KEY POINTS:
In prime time tomorrow night three of the largest US television networks will abandon their advertised programs and give about 25 million viewers 30 minutes of Barack Obama. Of course, Barack Obama - or at least his Democratic Party - are paying. At least one million to each to the networks. Even the Bush cheer squad network, Fox, couldn't refuse.
Money buys anything in America.
Barack Obama has an awful lot. He is the most successful US Presidential fundraiser ever-he has pulled in over $600 million - and he's hit that mark in the most costly election campaign ever staged anywhere. When it's all over next week, the cost of this Presidential race - including the $1.6 billion raised privately by Obama and McCain, government funding and other costs such as the primaries - will around $5.3 billion. That is about three times the value of New Zealand's yearly meat and dairy exports to the US - it's second largest market.
Campaign finance experts have already classified this contest as one of the transformational elections that will dramatically change the way politicians pay for future campaigns. They predict that days of the $1000 a plate dinner are gone. In will come the $30,000 a plate bash - the kind of select event that the world's richest man, Warren Buffet hosted for Obama. But the vast bulk of the money will come from where Barack Obama found his - micro donors who give over the internet
Not since the billionaire , Ross Perot, ran in 1992, has a Presidential candidate had the money to buy himself a half hour of prime time across America one week before polling day.
Last month alone, Obama raised $150 million, shattering the $66 million single-month record (also his own) and re-shaping the perception of the fundraising potential for a presidential candidate in the internet age. This brings Obama's total to more than $600 million, $95.7 million short of the $695.7 million the Democrat contender, John Kerry and President Bush raised between them in the 2004 election.
So what has changed so dramatically to push the numbers through the roof this time? Barack Obama would have you believe that a groundswell of small donors , using the internet to make modest enough donations to his campaign, is the main reason. That's true enough - but not the whole story.
More important was a savvy decision on his part early in the contest to opt out of the American system that gives candidates access to tens of millions of state dollars for their campaigns - provided they accept some caps. He argued that running a campaign for the White House based on small contributions achieved what the public election financing system could not; curb the influence of rich outside interest groups. Obama has actually made a virtue to the American people in hauling record shattering amounts of money - without spending caps.
But because McCain opted into the public finance system, August was the last month he could raise private funds. The decision also means he cannot spend anymore than $84 million in public money on his campaign.

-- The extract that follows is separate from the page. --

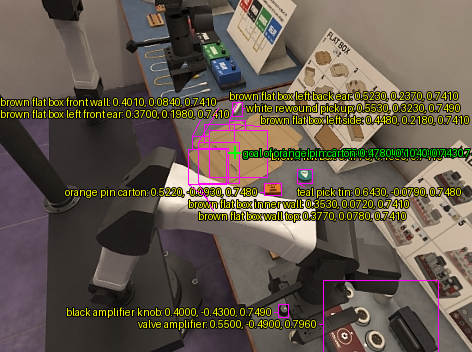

So Barack Obama's belief that the support for him of small donors across America would more than justify his decision to refuse public funds has proved spectacularly correct. He's found more than three million individual donors. But he's also picked up the lion's share of the big corporate and institutional donors. Wall Steet bankers are McCain's biggest donors with Merrill Lynch the single largest at $350,000. But Obama has picked up nearly twice that amount in a single donation from Harvard University and an equal sum from Wall Street's Goldman Sachs.
Money buys everything - even Presidents.